Nous avons les mains rouges - Room 514

Publié le 22 mai 2012

Huis clos entre quelques personnages de l’armée israélienne, Room 514 installe un climat complexe et met en scène l’érosion des certitudes de sa protagoniste. La caméra est braquée sur elle et le film entièrement focalisé sur son point de vue. Il se construit habilement autour d’une enquête de la police militaire, en même temps qu’est déconstruite l’assurance de la jeune enquêtrice.

Il reste quelques semaines à Anna avant qu’elle ne quitte l’armée israélienne. C’est par conviction et principe que la jeune femme décide de mener à bien une enquête, qui implique plusieurs soldats accusés de violence sur un Palestinien dans les territoires occupés. Dans la room 514, elle interroge et accuse un commandant que, déterminée et sûre de son pouvoir, elle pousse dans ses retranchements confrontation après confrontation.

Toute l’habileté du dispositif mis en œuvre par Sharon Bar-Ziv tient à l’absolu confinement qu’il met en scène : un confinement moins spatial (même si l’unité de lieu est quasiment adoptée) que factuel, puisque la caméra et le film collent à la protagoniste Anna et à son point de vue, dont ils ne se séparent jamais. Tout ce que le spectateur voit, il le découvre avec le personnage qui mène l’enquête et interroge. Les faits dont il est question, ceux sur lesquels elle enquête comme ceux qu’elle provoque malgré elle, sont laissés dans le hors-champ du film et planent sur la fiction comme une inquiétude de plomb.

En ce sens, Room 514 réussit à échapper à la pesanteur du dispositif qu’il met en place : parce que ce hors-champ de l’intrigue, essentiel à son développement, n’est jamais donné pour acquis et se déploie peu à peu, à mesure que la fiction avance et que les interrogatoires d’Anna sont menés. C’est la parole seule qui est investie de ce pouvoir de faire basculer l’action. L’autre astuce de Sharon Bar-Ziv, c’est celle qui consiste à faire alterner voire à mêler à cette enquête les rencontres amoureuses entre la jeune femme et son supérieur et amant Erez, dans une pièce qu’on imagine contiguë à celle des interrogatoires.
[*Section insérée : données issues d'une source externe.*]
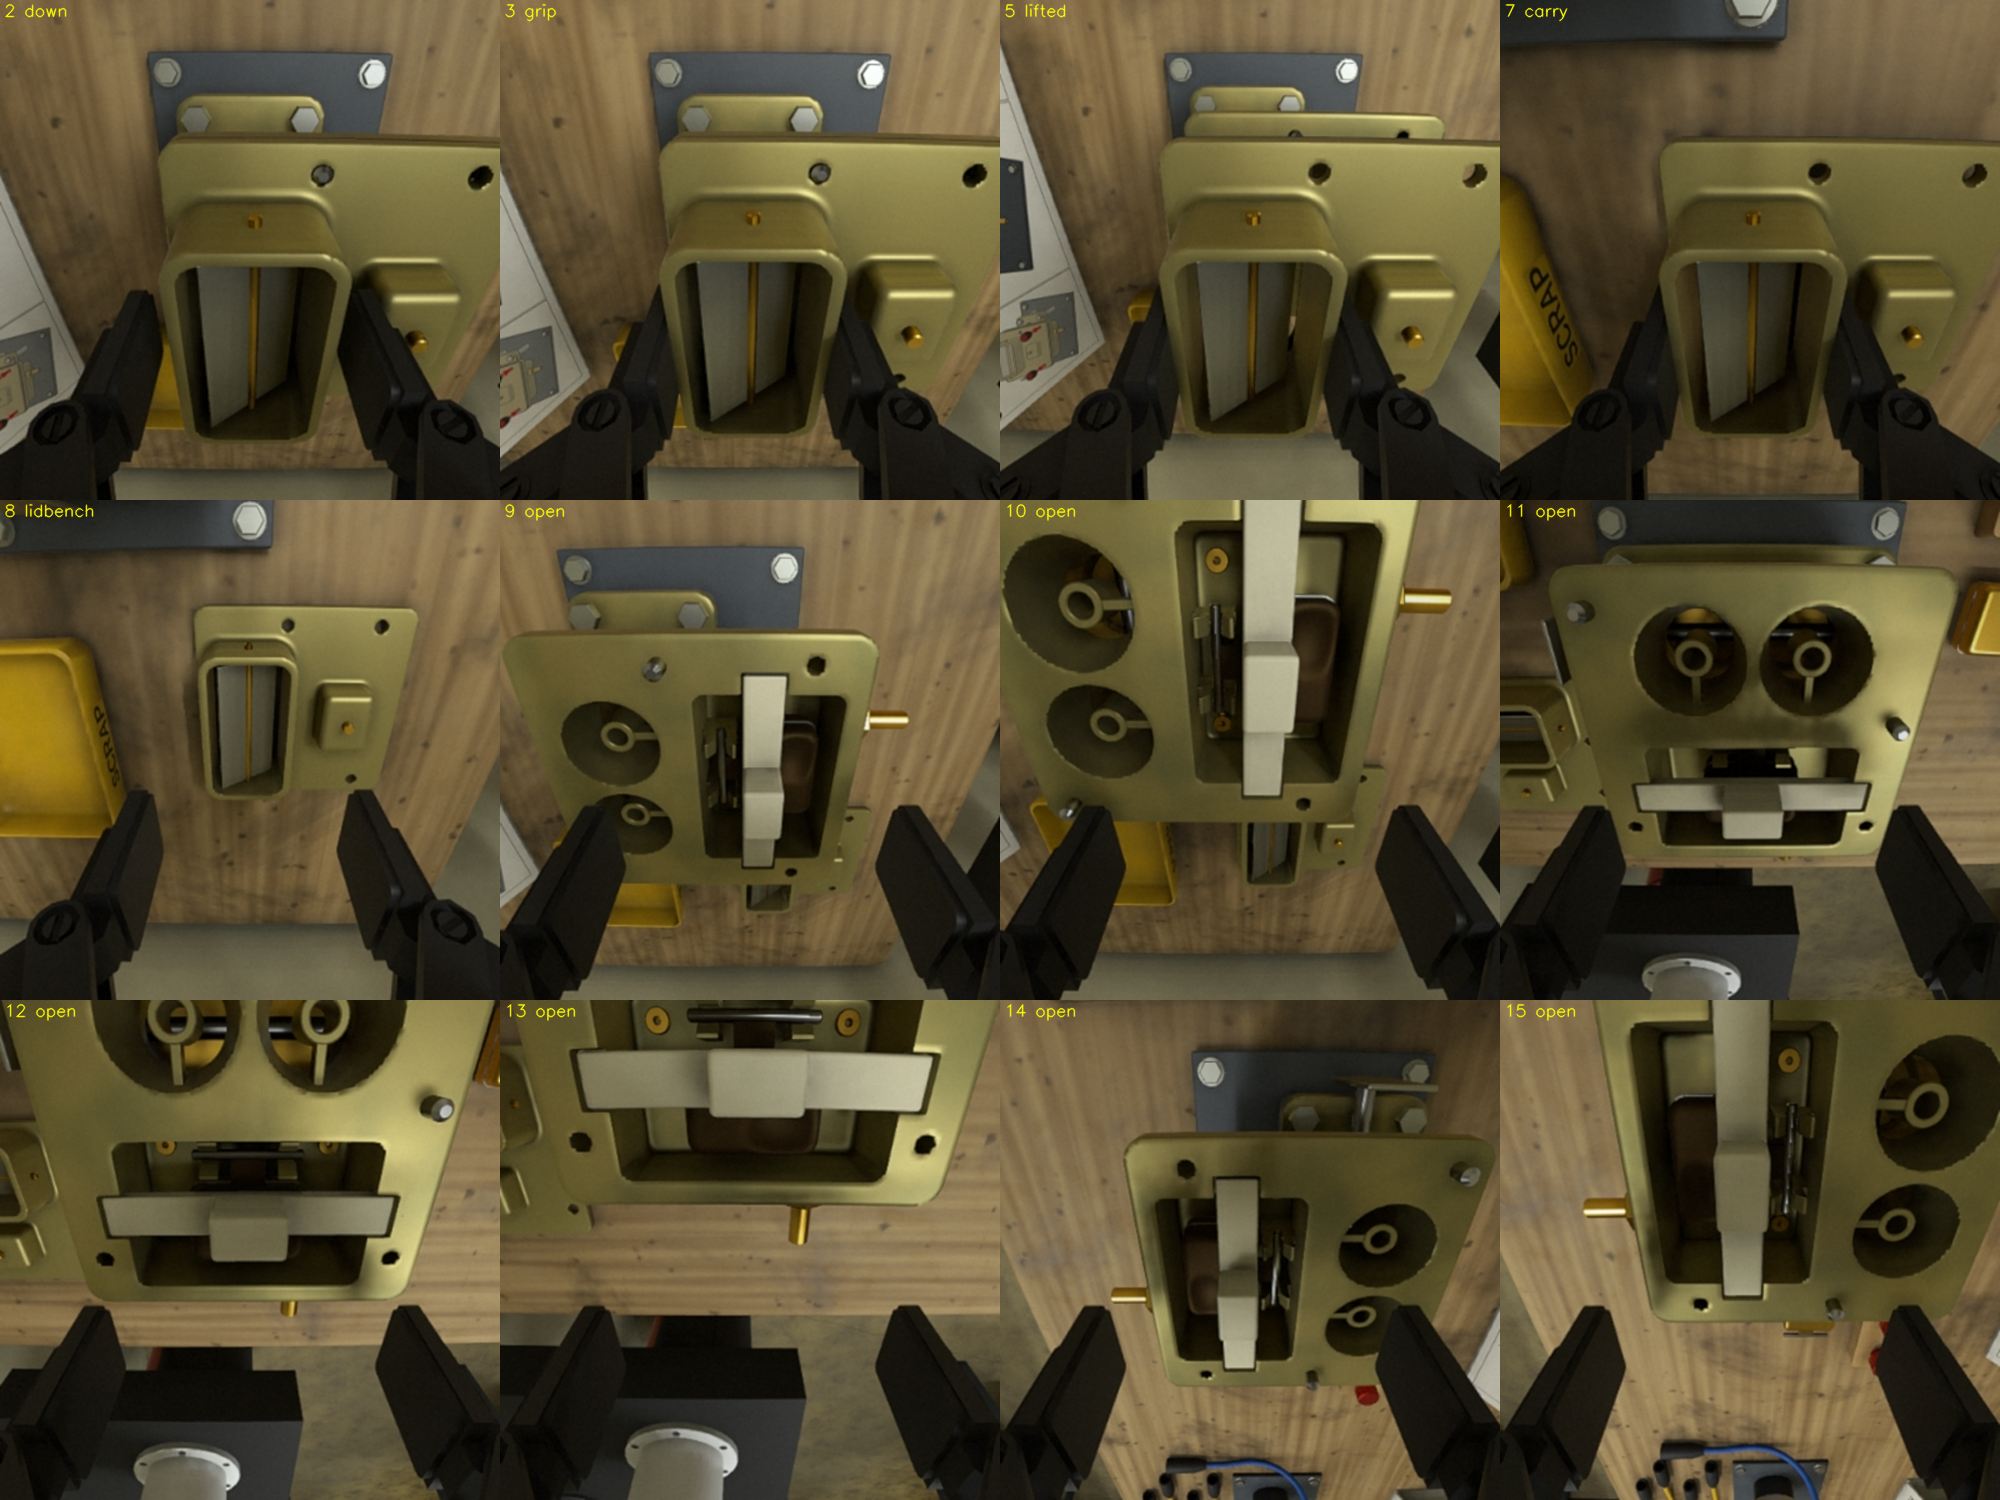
Là, les confrontations sont les mêmes : verbales autant que physiques, elles rejettent hors du champ le dilemme moral des personnages – puisque Erez est sur le point de se marier avec une autre. Et quand celle-ci apparaît, la danse est une fois de plus subtilement menée par Anna.

La focalisation sur la protagoniste, le traitement nerveux des scènes de confrontation (peu de contre-champs dans les dialogues, quel que soit le personnage filmé) permettent de dessiner un tempérament intéressant : un personnage fort et plein d’humour. La vigueur, la tension qui parcourent le film sont avant tout celles de son beau personnage principal : une jeune femme déterminée, sûre de bien agir mais qui, dans un contexte à mille lieues du manichéisme des vieux films en noir et blanc qu’elle apprécie, finit par perdre pied. Les laborieuses séquences en noir et blanc – précisément ! – qui cherchent à rendre compte des doutes d’Anna ne sont qu’une petite ombre, qui ne suffit pas à effacer l’intéressante représentation des fluctuations de l’autorité, des interrogations morales et politiques du personnage.